洪荒之大国崛起(5)
苏迹这次没再打肿充胖子,干不来就是干不来,“行。”
苏迹走了,小丫头又开始叽叽喳喳:“大哥真笨,太笨了。”
“别胡说,你大哥是有大本事的人,这点儿小活儿用不上他。”苏母说。
“什么大本事?比阿父还大?”苏丰问。
于氏直了直腰,看着天空幽幽的说:“比你阿父还有本事,大本事。”
“阿母骗人,大哥都病好久好久才好,没大本事。”苏苏不信。
“神仙看着呢,你哥啊,好着呐!”苏母笑了,接着干活。
苏苏开始跟苏丰嘀咕哥哥到底有什么大本事。
其实苏丰也挺好奇。
烧陶的地方很好找,就在山脚下一个避风的不太大的平坡上。人很多,昨天一起打猎的除了东成都在,还有其他人,乌压压的全是汉子。

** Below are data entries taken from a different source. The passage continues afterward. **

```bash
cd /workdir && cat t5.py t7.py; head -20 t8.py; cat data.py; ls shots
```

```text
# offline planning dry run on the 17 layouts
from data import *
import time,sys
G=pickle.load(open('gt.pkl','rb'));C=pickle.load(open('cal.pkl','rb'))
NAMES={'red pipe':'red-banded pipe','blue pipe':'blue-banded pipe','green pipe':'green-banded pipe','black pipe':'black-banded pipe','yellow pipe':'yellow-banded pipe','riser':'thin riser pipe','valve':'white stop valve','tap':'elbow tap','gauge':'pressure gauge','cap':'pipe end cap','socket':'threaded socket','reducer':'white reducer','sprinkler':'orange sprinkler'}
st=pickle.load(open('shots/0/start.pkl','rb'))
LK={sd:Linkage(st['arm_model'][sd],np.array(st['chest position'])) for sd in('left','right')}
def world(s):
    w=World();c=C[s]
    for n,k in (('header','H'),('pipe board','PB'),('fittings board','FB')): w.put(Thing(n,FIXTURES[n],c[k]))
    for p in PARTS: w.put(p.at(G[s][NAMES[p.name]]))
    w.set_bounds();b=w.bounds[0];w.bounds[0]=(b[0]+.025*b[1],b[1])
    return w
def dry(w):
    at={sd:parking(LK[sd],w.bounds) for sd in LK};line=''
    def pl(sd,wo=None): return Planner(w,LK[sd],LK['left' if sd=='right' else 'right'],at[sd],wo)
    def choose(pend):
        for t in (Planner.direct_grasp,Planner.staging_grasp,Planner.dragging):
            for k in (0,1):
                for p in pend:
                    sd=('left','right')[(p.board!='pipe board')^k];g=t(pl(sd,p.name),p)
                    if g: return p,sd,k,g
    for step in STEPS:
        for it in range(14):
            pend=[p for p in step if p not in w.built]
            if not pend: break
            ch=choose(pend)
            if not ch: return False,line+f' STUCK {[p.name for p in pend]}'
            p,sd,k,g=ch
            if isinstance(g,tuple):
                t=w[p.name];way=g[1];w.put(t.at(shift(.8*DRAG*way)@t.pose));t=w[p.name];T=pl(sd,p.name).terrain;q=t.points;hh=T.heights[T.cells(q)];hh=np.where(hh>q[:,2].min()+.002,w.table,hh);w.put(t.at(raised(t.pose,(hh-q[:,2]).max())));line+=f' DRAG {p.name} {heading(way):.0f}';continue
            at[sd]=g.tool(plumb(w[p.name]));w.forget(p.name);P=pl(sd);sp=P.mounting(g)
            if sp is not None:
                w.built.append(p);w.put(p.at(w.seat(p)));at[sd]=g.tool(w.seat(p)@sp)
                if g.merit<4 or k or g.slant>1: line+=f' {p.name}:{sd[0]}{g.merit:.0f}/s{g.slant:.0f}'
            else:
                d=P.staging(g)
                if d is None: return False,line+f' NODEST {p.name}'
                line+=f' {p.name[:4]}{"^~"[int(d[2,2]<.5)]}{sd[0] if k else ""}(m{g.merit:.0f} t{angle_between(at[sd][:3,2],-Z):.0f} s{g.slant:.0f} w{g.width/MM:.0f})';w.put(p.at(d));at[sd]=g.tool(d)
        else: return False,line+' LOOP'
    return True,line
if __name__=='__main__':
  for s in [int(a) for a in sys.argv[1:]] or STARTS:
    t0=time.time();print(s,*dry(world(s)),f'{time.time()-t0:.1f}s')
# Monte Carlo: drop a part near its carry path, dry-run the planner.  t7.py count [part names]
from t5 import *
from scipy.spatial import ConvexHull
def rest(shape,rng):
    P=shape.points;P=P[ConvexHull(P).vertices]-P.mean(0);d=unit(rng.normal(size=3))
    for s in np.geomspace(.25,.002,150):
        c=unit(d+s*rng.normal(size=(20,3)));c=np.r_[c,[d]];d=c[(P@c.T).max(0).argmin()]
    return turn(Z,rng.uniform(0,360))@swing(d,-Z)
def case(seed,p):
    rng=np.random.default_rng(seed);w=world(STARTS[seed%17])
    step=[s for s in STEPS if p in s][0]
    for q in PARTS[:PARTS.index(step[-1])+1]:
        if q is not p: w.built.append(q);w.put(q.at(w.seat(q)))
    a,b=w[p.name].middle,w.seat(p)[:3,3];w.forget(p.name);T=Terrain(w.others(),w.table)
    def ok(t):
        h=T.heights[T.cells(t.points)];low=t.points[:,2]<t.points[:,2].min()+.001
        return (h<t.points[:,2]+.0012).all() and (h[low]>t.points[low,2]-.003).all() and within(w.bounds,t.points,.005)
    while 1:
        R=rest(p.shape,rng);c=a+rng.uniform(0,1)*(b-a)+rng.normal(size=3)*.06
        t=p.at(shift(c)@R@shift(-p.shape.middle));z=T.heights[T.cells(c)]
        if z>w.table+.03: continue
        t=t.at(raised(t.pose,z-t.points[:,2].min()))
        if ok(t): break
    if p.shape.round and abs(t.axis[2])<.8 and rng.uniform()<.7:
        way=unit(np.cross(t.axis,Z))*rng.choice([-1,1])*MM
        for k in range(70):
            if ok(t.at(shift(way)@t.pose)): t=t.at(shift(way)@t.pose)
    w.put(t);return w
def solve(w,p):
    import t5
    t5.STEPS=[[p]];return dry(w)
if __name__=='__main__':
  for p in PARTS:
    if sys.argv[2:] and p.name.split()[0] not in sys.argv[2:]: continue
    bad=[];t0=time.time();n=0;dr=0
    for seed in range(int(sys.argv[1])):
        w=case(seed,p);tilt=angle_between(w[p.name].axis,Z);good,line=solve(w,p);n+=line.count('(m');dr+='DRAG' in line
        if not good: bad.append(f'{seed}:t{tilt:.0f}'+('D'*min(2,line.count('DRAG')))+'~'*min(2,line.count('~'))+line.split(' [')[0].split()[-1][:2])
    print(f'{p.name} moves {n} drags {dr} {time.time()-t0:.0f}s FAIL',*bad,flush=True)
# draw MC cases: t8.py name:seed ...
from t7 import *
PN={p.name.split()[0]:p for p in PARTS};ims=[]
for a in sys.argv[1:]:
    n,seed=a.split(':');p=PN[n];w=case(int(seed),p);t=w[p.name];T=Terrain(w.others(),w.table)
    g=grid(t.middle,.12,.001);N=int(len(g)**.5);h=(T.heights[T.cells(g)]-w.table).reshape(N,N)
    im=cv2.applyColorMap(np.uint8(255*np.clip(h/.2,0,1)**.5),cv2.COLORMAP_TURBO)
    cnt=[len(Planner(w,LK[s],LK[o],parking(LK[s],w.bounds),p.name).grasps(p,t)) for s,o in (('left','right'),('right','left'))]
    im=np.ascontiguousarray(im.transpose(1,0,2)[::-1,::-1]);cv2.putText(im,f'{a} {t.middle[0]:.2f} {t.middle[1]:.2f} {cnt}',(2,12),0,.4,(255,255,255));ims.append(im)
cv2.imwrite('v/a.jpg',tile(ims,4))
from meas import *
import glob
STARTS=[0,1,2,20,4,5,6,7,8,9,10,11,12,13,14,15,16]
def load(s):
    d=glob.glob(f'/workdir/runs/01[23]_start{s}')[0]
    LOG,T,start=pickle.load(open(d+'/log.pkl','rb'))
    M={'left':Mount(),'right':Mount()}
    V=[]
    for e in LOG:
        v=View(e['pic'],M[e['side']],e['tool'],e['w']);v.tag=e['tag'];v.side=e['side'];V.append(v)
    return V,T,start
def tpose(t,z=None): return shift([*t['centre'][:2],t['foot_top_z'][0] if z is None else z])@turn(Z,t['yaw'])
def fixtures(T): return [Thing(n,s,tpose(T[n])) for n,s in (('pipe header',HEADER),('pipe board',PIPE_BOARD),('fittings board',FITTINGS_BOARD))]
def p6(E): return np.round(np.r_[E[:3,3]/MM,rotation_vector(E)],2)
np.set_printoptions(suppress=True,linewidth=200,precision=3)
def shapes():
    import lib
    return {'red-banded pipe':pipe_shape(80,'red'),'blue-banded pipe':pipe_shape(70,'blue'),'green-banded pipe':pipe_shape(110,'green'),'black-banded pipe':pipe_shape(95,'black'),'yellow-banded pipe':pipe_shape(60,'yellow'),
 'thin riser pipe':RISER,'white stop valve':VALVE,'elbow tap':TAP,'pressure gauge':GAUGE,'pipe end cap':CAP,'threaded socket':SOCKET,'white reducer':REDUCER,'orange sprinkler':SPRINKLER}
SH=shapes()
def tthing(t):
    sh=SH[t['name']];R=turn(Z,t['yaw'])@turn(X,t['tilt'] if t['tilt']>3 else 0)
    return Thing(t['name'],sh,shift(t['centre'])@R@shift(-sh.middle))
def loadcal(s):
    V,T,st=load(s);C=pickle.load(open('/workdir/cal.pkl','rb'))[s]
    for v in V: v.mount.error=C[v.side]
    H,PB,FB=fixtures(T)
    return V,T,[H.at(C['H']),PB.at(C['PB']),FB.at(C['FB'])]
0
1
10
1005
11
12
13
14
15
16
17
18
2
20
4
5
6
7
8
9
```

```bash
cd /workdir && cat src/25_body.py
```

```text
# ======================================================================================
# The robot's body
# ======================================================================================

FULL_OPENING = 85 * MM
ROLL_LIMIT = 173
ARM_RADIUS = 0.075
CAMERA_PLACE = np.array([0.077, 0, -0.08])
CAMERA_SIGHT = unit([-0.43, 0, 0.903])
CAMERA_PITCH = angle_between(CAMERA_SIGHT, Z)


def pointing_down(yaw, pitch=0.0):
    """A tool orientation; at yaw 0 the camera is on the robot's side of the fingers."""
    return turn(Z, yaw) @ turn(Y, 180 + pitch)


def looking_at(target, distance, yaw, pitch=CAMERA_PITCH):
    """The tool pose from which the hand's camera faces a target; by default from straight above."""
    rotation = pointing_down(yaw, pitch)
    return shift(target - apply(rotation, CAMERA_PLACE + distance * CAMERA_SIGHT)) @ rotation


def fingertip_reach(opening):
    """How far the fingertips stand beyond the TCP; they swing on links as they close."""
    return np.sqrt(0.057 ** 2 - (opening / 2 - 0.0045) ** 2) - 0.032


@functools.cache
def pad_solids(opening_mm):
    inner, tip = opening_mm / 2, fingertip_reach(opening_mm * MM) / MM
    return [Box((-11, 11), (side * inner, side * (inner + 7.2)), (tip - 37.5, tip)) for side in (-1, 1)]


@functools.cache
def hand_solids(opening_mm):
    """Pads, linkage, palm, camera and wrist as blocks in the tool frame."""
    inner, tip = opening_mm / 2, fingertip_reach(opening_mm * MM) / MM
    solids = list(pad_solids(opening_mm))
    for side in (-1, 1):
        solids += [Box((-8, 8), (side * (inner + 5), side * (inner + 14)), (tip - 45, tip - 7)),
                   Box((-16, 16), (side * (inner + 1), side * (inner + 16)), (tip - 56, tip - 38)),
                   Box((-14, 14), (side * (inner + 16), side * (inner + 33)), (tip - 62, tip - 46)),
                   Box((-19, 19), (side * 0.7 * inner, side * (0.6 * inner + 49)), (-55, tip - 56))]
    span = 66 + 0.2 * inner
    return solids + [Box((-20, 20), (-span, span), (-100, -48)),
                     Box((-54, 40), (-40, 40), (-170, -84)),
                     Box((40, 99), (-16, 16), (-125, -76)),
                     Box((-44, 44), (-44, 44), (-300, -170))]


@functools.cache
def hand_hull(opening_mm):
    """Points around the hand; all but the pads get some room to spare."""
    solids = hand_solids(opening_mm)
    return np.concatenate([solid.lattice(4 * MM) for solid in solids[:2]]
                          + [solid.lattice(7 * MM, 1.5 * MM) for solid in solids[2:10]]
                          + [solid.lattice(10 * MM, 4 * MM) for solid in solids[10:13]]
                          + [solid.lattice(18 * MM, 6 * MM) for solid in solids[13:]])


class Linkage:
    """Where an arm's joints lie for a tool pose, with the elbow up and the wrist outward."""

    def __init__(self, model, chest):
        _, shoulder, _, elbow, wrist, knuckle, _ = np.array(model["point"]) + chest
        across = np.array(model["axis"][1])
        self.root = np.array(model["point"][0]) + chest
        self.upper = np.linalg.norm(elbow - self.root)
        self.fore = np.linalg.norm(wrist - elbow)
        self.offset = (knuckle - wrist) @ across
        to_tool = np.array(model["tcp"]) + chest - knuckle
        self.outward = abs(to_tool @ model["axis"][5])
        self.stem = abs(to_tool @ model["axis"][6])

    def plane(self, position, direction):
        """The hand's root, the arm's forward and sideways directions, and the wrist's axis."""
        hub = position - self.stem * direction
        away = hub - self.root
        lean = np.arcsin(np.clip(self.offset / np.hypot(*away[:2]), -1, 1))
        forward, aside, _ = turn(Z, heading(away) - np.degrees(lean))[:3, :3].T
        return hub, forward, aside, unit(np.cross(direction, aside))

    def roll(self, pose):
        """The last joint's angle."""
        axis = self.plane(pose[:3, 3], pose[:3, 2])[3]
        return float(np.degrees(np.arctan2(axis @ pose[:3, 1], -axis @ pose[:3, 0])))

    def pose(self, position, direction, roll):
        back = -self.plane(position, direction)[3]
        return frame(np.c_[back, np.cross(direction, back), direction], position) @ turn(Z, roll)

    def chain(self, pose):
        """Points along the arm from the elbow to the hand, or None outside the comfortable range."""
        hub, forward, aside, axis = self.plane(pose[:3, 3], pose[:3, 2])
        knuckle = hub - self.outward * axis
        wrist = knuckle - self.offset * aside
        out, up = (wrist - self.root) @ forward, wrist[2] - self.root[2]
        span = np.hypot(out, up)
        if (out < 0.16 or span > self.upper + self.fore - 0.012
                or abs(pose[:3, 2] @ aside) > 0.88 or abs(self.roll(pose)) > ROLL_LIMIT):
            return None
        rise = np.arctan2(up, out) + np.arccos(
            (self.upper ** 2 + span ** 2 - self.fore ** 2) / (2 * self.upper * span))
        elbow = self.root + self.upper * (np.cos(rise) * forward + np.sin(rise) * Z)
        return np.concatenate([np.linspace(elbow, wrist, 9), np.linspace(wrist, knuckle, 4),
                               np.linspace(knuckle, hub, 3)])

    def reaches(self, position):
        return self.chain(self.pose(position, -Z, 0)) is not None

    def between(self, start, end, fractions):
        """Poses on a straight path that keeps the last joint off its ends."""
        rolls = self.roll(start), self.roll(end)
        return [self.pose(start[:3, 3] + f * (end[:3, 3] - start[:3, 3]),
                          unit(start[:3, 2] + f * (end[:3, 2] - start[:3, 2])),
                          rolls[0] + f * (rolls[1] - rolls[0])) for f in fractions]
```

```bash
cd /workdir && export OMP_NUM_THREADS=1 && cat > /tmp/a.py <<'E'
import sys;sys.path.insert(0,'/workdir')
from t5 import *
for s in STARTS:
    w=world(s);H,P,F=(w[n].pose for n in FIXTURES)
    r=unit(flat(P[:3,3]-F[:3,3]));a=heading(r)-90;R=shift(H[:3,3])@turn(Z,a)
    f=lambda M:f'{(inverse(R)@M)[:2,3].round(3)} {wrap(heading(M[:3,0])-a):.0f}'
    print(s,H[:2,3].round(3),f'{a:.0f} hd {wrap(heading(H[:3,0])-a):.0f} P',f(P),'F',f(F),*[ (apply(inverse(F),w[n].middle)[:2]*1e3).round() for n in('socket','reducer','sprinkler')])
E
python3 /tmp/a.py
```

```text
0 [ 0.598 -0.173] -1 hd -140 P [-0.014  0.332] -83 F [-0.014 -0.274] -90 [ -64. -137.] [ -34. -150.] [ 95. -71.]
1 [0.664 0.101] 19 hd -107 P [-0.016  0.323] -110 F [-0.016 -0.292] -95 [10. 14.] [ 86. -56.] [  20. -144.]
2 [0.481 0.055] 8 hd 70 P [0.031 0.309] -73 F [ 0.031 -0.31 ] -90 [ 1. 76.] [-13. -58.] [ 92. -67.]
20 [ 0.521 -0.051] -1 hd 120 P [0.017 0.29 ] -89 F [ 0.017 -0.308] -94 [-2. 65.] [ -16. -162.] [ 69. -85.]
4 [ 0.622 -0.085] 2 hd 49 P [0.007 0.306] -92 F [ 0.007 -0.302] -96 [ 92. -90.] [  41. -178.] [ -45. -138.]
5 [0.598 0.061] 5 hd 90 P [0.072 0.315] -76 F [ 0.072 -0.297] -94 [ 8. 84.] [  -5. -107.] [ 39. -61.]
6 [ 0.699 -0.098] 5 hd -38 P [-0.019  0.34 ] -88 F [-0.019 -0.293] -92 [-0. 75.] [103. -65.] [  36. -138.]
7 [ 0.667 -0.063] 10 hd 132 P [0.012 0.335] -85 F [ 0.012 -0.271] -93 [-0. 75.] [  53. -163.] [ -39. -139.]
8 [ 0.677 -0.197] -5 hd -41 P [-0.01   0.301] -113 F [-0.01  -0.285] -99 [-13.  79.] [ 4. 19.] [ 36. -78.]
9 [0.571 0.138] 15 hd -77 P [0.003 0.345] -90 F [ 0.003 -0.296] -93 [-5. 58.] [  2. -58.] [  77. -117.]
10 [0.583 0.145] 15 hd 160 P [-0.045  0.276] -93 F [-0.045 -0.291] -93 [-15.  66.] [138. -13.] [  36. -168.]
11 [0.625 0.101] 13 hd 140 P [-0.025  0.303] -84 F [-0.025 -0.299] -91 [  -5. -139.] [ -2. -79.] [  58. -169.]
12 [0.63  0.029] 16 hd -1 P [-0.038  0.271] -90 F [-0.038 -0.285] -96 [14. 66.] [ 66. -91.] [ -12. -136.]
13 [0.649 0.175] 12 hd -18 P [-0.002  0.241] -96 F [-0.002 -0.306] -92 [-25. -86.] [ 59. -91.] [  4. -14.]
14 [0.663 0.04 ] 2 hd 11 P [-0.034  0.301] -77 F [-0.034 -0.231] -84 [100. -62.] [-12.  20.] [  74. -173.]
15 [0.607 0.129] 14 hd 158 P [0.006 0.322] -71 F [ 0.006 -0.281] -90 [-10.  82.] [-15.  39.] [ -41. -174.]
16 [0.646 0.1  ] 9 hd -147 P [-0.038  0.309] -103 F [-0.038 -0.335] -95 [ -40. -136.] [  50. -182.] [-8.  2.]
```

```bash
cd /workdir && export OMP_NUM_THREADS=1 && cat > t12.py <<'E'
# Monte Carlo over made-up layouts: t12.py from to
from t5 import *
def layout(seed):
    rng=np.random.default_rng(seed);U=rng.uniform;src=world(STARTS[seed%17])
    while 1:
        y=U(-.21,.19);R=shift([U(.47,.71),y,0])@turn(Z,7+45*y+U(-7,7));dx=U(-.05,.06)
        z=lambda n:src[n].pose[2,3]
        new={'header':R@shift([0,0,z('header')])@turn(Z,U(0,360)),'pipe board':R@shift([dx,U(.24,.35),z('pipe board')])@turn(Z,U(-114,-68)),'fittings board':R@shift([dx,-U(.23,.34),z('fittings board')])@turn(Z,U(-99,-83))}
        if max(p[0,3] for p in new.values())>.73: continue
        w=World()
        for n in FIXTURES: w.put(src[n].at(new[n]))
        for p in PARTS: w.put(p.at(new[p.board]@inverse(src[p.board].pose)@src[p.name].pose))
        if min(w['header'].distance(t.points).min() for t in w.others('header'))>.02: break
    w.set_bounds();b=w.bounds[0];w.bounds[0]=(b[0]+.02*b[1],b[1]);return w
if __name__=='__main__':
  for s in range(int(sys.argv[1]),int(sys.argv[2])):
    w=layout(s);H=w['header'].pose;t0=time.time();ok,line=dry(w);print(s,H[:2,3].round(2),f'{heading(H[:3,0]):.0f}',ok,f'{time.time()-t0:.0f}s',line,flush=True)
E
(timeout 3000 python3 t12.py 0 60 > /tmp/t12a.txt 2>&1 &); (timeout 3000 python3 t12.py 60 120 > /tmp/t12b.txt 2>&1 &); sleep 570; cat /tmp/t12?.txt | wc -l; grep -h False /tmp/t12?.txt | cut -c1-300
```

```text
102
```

接着看到的就是成堆的木柴,垛子垒得很高,很像农家院子了垒的柴垛子。
空地上摆满了做好的陶胚,有水罐水盆水壶之类的,还有很多三条腿的两个把的,也叫不出名字,形状有点儿奇怪,都不算大,应该都是些生活用品。做工出乎意料的细致,有的素面,有的印有绳子的纹路,算不上精美,却也比他想象中要好很多。
几个人正往一个个不大的土洞里放陶胚,高高低低的摆满了土洞。
这个应该就是烧陶的窑,跟他见过的完全不一样,没有太多的人工围堵,就是在山上挖了两个上下相连的土洞,,上大下小,大的洞壁上又挖出了一个个小隔层,用来放陶胚,小的黑漆漆的,应该就是烧柴添火的地方。没见着通风口,可能在里面。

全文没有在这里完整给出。